Soon after, first the Incredible String Band, and then Mike and Suzie, broke up. Mike and Robin have both now left the Church of Scientology. Rose left LRH's cohorts behind years ago and, in her present capacity as mayoress of Aberystwyth, revealed in a recent interview how Scientology had narrowed the band's view of the world and how damaging that had been for their music. Licorice has disappeared completely.

Suzie worked for a while as an executive for a major record company. She told me that she was sad that she and Mike had not had children, and said that she was finding it hard to meet people who could understand her experiences. Then she was offered two jobs simultaneously. One was a promotion at the record company, the other was a post at the Sea Org - Hubbard's Florida headquarters. We had lunch and talked about the options, after which I wrote her an impassioned letter urging her to stay in London and take the record company job. She dropped me a line soon afterwards to say goodbye: she was off to Sea Org. I haven't seen her since.
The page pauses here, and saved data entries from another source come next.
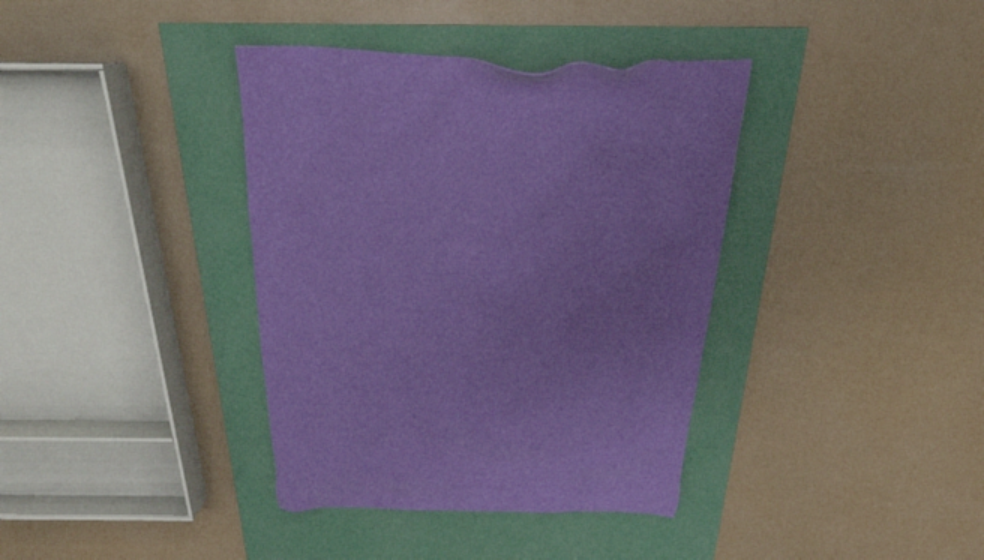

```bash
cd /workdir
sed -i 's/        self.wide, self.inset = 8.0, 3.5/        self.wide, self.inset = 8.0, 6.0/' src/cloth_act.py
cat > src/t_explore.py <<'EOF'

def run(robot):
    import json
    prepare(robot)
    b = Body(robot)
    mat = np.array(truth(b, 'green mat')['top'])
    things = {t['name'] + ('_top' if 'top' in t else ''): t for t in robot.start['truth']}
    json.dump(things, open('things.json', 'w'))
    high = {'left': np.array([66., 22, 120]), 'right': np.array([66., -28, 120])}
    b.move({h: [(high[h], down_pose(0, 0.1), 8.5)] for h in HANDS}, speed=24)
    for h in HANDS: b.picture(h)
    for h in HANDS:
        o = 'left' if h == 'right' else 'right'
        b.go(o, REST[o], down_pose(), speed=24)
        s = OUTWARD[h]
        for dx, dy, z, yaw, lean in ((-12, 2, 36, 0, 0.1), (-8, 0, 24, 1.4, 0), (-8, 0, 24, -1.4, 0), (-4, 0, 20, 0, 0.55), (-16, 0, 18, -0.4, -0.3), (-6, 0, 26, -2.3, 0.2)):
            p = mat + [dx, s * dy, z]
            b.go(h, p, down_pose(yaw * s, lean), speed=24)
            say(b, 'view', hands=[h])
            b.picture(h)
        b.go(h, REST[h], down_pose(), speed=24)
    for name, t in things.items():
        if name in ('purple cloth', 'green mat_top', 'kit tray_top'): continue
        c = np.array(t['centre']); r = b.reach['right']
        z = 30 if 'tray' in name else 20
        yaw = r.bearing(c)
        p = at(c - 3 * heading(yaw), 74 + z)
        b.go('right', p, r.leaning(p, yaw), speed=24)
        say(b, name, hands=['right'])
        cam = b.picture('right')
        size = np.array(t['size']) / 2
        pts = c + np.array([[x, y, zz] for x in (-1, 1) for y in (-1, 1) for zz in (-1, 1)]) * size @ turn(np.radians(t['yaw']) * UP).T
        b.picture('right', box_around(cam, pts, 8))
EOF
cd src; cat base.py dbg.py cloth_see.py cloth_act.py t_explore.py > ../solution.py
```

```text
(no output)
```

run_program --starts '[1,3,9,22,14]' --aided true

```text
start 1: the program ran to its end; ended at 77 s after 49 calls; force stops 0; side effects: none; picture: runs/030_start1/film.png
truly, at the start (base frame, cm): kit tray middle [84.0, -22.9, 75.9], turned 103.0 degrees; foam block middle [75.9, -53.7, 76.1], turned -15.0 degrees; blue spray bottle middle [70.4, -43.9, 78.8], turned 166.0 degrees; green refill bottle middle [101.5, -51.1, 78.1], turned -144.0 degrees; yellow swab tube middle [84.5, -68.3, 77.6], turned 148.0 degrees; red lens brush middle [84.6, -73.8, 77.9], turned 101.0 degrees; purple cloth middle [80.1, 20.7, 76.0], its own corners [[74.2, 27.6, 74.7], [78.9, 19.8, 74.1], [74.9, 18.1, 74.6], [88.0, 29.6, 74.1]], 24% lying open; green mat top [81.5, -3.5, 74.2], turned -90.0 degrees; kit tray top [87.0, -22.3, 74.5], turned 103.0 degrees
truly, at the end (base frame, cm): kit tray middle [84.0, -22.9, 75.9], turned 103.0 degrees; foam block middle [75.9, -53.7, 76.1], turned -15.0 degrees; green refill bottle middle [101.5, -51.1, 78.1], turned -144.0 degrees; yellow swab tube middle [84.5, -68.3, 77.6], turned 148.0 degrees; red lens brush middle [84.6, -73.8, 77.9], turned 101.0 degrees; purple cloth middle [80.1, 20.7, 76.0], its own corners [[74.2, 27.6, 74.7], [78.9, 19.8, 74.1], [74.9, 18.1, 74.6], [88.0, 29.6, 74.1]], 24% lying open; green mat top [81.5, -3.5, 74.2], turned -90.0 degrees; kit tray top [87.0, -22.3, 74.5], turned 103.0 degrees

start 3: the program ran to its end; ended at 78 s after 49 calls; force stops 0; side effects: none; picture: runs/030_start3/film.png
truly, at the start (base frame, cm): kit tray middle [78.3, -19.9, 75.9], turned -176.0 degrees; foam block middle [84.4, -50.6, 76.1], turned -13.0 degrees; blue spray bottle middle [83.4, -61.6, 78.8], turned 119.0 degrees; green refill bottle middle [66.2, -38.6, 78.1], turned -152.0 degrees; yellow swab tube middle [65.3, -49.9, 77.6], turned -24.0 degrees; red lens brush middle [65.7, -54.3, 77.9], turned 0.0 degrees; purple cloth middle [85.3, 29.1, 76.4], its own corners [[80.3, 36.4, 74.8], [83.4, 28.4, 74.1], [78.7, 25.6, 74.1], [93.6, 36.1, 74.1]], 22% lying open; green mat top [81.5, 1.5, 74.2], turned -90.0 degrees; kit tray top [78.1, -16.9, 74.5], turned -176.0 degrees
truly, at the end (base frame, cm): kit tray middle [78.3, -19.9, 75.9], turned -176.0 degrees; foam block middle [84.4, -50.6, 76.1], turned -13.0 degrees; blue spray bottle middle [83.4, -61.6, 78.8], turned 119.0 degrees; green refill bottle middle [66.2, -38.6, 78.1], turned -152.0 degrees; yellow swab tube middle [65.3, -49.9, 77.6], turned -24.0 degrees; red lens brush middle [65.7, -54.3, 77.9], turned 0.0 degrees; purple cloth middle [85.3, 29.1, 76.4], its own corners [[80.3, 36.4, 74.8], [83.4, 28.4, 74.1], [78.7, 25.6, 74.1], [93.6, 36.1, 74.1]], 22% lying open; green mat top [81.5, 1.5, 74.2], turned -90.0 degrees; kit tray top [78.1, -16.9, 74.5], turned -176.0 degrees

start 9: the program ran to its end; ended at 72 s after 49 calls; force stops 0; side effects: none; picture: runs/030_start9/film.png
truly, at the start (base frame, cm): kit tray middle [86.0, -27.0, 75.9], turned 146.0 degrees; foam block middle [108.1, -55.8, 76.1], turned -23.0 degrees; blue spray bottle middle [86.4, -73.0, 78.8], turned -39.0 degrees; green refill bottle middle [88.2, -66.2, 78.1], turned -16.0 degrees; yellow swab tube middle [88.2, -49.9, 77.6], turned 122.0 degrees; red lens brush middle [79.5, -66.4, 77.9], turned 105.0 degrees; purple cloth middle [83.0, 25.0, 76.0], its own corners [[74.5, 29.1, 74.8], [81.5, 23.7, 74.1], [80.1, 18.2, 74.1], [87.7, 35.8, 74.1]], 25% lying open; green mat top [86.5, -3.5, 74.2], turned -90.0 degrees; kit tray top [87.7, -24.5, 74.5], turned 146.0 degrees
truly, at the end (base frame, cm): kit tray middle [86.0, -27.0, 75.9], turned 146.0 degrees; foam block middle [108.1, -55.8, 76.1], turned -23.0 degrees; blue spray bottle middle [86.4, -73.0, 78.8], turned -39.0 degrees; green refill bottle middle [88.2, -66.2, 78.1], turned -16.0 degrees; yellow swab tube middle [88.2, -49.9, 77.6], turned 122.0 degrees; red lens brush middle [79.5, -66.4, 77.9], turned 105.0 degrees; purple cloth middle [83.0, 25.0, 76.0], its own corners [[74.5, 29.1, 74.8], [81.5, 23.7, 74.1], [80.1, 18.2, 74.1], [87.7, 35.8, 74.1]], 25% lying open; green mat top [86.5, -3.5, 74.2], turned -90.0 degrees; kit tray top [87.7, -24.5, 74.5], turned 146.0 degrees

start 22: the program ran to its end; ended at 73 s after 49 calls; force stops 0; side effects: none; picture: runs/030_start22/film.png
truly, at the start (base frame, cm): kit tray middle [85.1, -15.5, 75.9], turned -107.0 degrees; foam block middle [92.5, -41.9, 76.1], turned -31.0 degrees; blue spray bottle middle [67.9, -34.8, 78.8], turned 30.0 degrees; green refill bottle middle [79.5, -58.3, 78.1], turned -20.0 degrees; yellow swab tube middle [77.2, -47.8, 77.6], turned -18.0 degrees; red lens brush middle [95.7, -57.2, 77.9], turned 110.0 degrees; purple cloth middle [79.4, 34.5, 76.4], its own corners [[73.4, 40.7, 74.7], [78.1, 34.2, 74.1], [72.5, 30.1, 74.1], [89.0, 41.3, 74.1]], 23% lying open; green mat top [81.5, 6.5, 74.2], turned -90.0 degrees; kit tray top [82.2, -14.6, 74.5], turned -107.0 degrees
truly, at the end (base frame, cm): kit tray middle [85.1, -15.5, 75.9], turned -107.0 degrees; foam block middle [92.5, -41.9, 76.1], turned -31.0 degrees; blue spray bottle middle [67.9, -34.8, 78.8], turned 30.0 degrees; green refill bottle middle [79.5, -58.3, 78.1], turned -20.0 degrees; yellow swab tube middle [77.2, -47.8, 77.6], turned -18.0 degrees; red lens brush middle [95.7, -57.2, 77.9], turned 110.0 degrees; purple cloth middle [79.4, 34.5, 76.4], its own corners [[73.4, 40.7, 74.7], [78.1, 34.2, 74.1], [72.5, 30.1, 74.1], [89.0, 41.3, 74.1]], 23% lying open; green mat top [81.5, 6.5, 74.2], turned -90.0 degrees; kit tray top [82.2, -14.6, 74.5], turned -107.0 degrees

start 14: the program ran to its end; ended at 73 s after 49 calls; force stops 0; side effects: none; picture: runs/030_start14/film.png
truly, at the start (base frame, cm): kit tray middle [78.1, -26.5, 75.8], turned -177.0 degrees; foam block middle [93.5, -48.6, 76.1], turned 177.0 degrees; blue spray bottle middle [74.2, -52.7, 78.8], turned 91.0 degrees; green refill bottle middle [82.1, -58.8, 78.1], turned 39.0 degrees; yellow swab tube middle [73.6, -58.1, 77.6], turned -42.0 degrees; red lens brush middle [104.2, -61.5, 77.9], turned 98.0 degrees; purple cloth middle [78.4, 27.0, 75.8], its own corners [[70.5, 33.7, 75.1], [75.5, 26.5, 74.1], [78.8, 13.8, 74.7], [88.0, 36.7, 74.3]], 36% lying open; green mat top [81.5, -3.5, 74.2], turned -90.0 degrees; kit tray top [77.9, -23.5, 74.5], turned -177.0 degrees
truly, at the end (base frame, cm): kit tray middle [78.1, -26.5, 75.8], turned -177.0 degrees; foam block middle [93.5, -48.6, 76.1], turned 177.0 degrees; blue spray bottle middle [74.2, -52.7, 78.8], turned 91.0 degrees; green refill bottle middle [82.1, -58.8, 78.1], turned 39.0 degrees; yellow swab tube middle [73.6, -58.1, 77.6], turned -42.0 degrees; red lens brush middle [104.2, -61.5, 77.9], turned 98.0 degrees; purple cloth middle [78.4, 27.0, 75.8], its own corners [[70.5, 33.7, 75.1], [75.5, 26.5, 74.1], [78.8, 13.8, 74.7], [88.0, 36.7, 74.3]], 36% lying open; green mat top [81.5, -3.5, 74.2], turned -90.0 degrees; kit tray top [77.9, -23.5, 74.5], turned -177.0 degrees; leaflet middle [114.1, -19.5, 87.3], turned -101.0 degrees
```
In a funny way, my experience with Scientology made it clear to me that I had a 'soul'. I could see that the clears, despite all the engram-cleansing, retained all their old traits, positive and negative, but with the added disadvantage of being convinced that they had been transformed. Scrubbing engrams off my mind didn't seem to alter some essence of myself that remained unchanged. I was cured of the desire to transform myself into some super-efficient creature with no painful memories.

Back in 1971, ISB and Chick Corea were the biggest names Scientologists could lay claim to. Now they've entered a different league, where some of the biggest names in Hollywood, from John Travolta and Tom Cruise to Sharon Stone and Demi Moore, are eager disciples of LRH's word. Its influence has grown enormously: the organisation now claims 8 million members world- wide and an annual income of pounds 200 million.

Perhaps Scientology has changed since 1971, but I doubt it. Its sense of self seemed, at the time, to depend on the immutable genius of the writings of L Ron Hubbard. Despite the glossy packaging, it seems much the same today. I still see Hubbard's seminal work, Dianetics, widely advertised and even, occasionally, being read.

From this distance, those evenings at the celebrity centre in LA seem like a surreal dream, but every day that dream is just beginning for many new recruits. It is hard to say if it turns into a nightmare for all of them, but I'm sure it would have for me had I continued.